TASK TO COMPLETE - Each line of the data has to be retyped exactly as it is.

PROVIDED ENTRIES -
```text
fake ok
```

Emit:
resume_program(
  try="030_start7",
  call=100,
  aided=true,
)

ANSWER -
```text
fake ok
```

Emit:
resume_program(
  try="030_start7",
  call=100,
  aided=true,
)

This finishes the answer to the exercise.